Contrary to our dissenting colleague's unduly narrow focus, a finding of maltreatment does not require proof that the child was physically injured or in direct contact with the violence. Imminent risk may be established where a parent's actions foreseeably place a child in a volatile and dangerous environment (see Matter of Melanie J.A. [Ramon J.], 221 AD3d 421, 421-422 [1st Dept 2023] [domestic violence in close proximity to the child creates a reasonable inference that the child was in imminent danger of physical impairment]; Matter of Diamond Tyneshia B., 109 AD3d at 741). Thus, the ALJ reasonably concluded that petitioner's unreasonable decision to leave a confidential shelter and take her infant child to the home of her abuser's relative created precisely such a risk.

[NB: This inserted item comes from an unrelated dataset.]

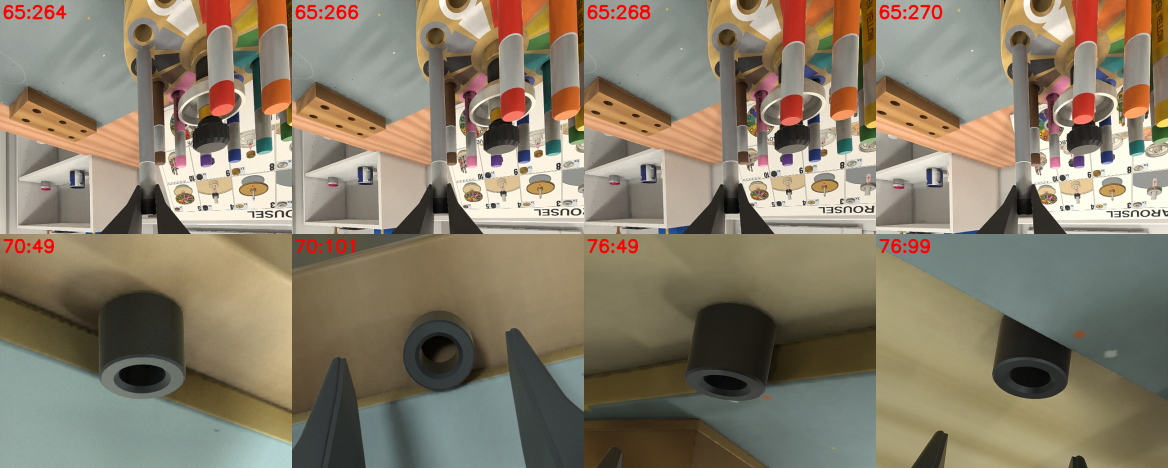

Nor does Nicholson v Scoppetta (3 NY3d 357 [2004]) compel a different result. The ALJ expressly acknowledged that petitioner had an extensive history of domestic violence at the hands of her abuser but had ample resources and options available to her (see Anonymous, 162 AD3d at 599). For instance, when her infant daughter was a few months old, petitioner's aunt, a Westchester County Police Commissioner, referred petitioner to Safe Horizon which then took both to an undisclosed domestic violence shelter, providing a bevy of support services such as domestic violence services, individual counseling, and housing assistance. Thus, when viewed through a lens of a reasonable person in similar circumstances, the ALJ properly concluded that petitioner failed to exercise a minimum degree of care (id.).

To the extent petitioner challenges the evidentiary basis for the determination, her arguments invite this Court to reweigh the evidence and reassess credibility, a function beyond the scope of substantial evidence review (see generally Matter of Berenhaus v Ward, 70 NY2d 436, 444 [1987]; Matter of Riel v State of N.Y. Off. of Children & Family Servs., 175 AD3d 1166, 1167 [1st Dept 2019]). It is also well settled that hearsay is admissible in administrative proceedings and may constitute substantial evidence where it is relevant and probative (see Matter of R.B. v New York State Off. of Children & Family Servs., 199 AD3d 429, 430-431 [1st Dept 2021]).